Meio Ambiente

Espanha registra onda de calor mais intensa da história com 1.149 mortes

Fenômeno de 16 dias superou recorde de 2022 e agravou incêndios florestais

24 de Agosto de 2025
Foto: Divulgação

A Espanha enfrentou, entre 3 e 18 de agosto, a onda de calor mais intensa desde o início dos registros meteorológicos no país, segundo informou a Agência Nacional de Meteorologia (Aemet) neste domingo (24). De acordo com a instituição, o evento superou o recorde anterior, registrado em julho de 2022, e teve temperaturas 4,6°C acima da média habitual para esse tipo de fenômeno.

No episódio histórico de 2022, a anomalia havia sido de 4,5°C. Desde 1975, foram contabilizadas 77 ondas de calor na Espanha, mas apenas seis tiveram desvios iguais ou superiores a 4°C. Cinco delas ocorreram a partir de 2019, o que, segundo a Aemet, é um forte indicativo do agravamento e da maior frequência desses fenômenos extremos em função das mudanças climáticas.

A agência destacou que o período entre 8 e 17 de agosto foi o mais quente em dez dias consecutivos desde, pelo menos, 1950. O calor extremo se prolongou por 16 dias e afetou praticamente todo o território espanhol, estabelecendo novos recordes de temperatura em várias localidades.

Segundo estimativas do Instituto de Saúde Carlos III (ISCIII), cerca de 1.149 mortes podem estar relacionadas diretamente às altas temperaturas registradas durante a onda de calor. Os dados foram levantados pelo sistema “MoMo”, que monitora a mortalidade geral diária e a compara com séries históricas, incorporando fatores externos como as temperaturas comunicadas pela Aemet.

Embora o sistema não estabeleça uma relação de causalidade absoluta entre o calor e as mortes registradas, especialistas apontam que ele constitui a estimativa mais precisa disponível.
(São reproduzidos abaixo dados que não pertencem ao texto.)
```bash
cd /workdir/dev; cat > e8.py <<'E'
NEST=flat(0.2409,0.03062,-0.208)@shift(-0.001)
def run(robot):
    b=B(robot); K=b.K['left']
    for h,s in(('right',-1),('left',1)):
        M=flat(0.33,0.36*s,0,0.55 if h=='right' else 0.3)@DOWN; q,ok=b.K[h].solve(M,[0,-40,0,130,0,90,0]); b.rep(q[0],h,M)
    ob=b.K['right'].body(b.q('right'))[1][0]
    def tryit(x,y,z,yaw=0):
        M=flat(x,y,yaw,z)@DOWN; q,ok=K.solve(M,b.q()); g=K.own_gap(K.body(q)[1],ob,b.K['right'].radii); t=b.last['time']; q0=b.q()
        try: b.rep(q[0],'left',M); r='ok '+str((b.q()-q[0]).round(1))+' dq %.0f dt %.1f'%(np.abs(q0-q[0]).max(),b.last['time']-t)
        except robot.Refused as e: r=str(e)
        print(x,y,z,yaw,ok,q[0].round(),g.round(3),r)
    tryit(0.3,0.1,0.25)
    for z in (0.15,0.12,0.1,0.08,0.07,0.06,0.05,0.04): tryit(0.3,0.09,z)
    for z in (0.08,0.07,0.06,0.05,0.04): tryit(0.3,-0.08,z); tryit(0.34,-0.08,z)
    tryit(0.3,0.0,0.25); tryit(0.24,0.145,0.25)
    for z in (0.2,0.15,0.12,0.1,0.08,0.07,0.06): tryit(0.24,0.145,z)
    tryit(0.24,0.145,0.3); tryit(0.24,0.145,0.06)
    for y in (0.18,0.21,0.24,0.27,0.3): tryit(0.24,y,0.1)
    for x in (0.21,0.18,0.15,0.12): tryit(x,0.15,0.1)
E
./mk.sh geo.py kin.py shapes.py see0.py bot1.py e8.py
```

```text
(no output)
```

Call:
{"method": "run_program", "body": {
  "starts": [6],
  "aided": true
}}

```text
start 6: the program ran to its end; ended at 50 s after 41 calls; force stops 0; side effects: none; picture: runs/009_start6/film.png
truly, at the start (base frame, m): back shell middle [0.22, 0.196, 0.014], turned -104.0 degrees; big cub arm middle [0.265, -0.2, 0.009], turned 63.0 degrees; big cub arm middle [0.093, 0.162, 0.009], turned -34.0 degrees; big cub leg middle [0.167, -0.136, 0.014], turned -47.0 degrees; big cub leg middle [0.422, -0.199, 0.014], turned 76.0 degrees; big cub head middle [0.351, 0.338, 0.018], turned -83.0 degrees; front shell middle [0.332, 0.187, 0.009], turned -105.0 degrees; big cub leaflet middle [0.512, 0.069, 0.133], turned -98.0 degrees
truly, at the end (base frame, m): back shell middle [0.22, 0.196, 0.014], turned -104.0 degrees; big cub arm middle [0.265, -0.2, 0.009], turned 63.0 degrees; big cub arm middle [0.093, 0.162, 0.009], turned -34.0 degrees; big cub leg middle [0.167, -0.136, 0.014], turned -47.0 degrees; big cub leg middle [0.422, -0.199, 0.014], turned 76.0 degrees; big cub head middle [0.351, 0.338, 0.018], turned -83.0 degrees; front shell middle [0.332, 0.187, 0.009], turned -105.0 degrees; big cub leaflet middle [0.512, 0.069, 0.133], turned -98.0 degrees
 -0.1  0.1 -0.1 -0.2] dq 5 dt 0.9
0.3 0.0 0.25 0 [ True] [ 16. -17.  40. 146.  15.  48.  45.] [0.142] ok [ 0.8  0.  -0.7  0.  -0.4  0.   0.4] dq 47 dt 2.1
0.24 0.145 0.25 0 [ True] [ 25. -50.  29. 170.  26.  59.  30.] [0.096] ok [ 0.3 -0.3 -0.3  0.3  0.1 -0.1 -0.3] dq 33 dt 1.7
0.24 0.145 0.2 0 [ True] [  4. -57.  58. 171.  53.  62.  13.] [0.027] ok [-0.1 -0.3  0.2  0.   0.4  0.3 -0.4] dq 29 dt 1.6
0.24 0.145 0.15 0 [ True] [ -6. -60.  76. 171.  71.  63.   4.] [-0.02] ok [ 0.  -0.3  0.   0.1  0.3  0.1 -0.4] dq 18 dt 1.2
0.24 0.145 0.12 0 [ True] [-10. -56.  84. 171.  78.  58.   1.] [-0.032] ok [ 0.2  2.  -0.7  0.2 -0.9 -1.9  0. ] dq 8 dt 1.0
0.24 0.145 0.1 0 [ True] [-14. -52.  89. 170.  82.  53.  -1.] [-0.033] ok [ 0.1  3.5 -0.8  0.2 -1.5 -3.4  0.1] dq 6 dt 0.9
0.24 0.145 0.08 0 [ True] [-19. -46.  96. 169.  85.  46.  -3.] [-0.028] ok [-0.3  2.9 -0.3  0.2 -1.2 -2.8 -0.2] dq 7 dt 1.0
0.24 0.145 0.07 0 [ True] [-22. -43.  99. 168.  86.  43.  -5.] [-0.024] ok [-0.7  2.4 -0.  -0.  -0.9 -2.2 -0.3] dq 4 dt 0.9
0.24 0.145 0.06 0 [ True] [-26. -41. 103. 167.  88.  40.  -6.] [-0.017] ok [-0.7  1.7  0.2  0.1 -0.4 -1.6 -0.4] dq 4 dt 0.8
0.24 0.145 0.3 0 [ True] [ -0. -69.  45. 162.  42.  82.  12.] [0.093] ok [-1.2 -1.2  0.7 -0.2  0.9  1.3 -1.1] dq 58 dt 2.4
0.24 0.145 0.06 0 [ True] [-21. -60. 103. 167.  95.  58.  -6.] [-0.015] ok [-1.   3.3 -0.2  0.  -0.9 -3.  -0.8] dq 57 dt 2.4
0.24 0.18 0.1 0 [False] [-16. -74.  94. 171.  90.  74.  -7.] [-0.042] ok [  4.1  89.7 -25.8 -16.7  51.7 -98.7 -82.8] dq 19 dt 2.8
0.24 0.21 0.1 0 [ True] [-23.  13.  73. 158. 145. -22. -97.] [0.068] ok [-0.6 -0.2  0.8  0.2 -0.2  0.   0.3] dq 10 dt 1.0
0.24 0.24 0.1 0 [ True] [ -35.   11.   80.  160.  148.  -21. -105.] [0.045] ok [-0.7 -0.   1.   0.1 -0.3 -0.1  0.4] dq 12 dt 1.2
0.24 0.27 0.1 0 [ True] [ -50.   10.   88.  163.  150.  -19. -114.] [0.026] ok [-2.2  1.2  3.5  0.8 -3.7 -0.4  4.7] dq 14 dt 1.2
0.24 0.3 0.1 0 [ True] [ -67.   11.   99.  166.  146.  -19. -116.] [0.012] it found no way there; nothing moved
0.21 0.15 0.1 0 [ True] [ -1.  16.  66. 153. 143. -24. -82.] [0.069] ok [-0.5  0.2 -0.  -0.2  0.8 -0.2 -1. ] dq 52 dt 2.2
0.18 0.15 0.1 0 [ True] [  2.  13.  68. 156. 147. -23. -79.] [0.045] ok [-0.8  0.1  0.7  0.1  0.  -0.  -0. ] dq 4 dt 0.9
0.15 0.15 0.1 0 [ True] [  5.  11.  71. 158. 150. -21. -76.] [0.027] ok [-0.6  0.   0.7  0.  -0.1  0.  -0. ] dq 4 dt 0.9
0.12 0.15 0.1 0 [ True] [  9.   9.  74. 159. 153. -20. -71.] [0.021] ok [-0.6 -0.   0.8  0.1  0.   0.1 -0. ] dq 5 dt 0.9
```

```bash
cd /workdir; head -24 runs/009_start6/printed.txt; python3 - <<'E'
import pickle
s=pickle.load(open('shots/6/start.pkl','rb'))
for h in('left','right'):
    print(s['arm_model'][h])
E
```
Em julho, o mesmo sistema já havia atribuído aproximadamente 1.060 óbitos às altas temperaturas, um aumento de mais de 50% em relação ao mesmo mês de 2024.

Além do impacto humano, as condições extremas alimentaram grandes incêndios florestais que atingiram a Espanha e Portugal. As chamas causaram oito mortes, quatro em cada país, e devastaram mais de 400 mil hectares de vegetação, aumentando ainda mais a gravidade da crise ambiental.

Autoridades meteorológicas ressaltaram que o fenômeno de agosto representa um alerta claro sobre os efeitos do aquecimento global e reforçam a necessidade de adaptação às novas realidades climáticas. A repetição de ondas de calor de intensidade recorde em intervalos cada vez mais curtos preocupa cientistas e governantes.

Com o avanço das mudanças climáticas, especialistas preveem que episódios de calor extremo se tornarão mais longos e frequentes na Península Ibérica. A expectativa é de que políticas públicas de prevenção e medidas de mitigação sejam aceleradas para proteger a população e reduzir os impactos ambientais e econômicos desses eventos.